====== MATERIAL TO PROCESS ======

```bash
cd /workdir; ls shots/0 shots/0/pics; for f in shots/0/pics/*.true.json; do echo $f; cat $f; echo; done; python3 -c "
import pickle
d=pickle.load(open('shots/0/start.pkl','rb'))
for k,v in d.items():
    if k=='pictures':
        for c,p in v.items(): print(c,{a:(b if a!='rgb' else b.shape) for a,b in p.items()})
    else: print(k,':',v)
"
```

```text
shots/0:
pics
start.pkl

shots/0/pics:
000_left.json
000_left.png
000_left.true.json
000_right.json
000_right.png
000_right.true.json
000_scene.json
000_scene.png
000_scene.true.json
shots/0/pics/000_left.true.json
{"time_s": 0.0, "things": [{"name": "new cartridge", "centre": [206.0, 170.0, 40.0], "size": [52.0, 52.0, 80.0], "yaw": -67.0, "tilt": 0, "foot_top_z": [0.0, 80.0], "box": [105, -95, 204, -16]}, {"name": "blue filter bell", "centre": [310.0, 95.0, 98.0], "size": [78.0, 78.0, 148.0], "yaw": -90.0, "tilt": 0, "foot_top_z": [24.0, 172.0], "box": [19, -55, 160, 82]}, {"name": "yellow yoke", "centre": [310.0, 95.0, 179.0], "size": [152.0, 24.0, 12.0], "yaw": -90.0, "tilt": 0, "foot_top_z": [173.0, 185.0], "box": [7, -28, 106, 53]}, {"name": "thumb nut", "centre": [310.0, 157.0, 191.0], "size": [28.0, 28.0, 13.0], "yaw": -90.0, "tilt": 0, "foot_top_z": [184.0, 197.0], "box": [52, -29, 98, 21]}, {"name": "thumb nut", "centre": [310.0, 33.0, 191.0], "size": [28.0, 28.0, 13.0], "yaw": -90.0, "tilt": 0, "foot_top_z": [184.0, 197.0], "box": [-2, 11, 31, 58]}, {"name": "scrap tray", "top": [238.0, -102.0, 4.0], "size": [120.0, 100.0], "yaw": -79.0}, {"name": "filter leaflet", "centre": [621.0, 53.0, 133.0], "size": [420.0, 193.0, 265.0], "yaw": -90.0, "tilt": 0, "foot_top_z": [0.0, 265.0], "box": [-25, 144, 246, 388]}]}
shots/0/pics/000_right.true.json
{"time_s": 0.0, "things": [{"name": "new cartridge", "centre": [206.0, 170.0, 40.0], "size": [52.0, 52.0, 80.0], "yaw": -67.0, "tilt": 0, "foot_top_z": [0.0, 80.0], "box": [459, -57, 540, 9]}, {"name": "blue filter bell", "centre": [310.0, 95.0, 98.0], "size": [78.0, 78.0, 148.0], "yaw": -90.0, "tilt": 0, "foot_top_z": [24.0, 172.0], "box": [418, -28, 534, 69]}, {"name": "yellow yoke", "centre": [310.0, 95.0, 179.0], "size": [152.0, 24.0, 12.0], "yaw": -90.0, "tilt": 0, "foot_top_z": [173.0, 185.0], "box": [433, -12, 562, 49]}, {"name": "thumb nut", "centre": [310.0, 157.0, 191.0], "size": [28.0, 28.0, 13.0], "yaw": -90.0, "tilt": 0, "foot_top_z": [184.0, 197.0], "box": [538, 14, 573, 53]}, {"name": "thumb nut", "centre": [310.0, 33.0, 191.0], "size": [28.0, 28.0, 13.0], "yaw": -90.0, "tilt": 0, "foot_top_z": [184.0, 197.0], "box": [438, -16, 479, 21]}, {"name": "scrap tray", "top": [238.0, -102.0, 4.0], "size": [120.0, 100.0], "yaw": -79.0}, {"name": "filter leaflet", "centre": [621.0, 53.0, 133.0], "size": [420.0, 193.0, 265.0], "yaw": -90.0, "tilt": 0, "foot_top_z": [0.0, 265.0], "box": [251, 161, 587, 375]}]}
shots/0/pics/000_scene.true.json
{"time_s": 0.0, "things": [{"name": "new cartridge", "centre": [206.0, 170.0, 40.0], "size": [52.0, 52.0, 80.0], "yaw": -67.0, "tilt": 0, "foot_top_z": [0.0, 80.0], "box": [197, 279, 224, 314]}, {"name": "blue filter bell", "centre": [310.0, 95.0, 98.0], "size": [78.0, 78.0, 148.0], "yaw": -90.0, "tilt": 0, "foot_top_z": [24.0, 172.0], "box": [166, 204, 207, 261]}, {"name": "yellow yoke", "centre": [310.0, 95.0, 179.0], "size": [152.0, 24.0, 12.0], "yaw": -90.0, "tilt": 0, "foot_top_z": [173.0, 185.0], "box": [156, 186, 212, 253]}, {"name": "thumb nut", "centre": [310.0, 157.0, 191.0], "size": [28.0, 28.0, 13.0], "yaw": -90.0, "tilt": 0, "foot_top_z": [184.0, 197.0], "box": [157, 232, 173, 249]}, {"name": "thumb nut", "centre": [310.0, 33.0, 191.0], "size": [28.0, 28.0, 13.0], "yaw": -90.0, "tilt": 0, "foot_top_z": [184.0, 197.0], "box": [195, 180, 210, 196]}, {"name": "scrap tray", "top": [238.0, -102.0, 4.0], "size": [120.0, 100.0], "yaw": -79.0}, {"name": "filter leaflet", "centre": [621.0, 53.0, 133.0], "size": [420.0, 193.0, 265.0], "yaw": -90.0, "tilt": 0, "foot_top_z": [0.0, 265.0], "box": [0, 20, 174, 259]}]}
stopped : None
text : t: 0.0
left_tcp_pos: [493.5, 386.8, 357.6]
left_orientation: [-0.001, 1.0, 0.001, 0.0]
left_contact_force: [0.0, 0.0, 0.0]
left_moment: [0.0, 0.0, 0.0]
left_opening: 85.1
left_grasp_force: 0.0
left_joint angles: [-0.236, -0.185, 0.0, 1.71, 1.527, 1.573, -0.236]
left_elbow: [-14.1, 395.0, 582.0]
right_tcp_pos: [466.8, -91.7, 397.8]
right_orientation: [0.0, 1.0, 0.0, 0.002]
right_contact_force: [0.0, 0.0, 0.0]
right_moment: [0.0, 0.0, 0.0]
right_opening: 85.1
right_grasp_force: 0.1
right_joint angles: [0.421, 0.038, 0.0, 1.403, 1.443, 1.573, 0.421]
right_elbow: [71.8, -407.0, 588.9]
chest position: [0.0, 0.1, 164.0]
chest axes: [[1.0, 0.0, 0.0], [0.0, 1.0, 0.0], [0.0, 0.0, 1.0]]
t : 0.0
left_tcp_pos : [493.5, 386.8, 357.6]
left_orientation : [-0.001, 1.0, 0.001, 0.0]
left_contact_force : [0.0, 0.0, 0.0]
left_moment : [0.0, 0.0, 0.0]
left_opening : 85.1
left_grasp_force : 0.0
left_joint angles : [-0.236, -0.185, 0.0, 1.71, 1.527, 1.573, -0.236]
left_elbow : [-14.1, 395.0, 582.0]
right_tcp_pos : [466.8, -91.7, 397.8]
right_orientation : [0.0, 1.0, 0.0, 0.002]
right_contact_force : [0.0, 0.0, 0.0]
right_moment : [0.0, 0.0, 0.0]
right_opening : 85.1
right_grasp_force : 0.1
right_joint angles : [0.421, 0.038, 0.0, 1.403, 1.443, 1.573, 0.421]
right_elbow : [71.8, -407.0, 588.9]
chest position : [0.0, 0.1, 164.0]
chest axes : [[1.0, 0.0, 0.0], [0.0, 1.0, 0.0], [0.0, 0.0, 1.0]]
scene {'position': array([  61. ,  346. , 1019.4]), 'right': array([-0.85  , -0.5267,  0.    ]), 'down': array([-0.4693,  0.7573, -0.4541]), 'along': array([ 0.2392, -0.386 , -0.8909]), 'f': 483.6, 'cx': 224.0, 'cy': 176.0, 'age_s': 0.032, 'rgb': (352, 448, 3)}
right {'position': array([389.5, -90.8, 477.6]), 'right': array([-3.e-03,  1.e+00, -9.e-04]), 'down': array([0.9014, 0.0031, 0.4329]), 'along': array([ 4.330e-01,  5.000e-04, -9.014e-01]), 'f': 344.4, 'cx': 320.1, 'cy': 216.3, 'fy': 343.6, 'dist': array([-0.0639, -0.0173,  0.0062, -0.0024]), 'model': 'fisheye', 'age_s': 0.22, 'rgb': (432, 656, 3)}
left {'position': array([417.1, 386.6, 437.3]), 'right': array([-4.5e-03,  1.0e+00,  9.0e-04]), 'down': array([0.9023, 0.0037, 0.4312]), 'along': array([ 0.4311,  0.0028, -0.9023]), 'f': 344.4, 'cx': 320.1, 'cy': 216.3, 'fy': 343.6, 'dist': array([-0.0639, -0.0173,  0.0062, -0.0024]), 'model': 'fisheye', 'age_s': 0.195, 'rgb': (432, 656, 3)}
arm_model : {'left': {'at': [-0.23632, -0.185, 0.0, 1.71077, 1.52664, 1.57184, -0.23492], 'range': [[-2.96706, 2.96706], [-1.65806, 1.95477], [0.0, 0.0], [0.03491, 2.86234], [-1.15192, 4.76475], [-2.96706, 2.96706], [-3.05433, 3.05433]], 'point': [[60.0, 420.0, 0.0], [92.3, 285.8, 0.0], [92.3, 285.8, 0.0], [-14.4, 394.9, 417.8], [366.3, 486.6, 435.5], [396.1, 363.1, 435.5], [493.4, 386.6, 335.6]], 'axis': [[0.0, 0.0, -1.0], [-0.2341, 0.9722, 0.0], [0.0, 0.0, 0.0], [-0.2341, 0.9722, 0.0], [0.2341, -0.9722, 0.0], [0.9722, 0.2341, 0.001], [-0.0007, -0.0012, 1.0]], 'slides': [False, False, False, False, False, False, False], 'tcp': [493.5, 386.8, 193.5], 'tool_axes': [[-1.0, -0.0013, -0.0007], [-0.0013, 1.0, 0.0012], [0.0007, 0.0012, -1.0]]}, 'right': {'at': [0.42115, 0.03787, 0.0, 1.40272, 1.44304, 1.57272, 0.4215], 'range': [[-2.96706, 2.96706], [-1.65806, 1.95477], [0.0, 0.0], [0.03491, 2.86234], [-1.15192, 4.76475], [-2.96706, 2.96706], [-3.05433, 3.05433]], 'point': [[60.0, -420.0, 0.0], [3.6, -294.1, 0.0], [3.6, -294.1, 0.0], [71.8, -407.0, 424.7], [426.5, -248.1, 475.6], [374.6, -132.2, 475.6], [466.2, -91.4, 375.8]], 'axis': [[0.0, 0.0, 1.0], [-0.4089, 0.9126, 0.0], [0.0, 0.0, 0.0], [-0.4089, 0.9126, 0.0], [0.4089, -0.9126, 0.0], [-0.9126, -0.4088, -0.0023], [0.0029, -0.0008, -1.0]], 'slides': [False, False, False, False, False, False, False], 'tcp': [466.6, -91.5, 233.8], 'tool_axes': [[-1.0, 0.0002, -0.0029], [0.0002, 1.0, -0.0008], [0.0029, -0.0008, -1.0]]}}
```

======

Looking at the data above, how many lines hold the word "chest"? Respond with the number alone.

4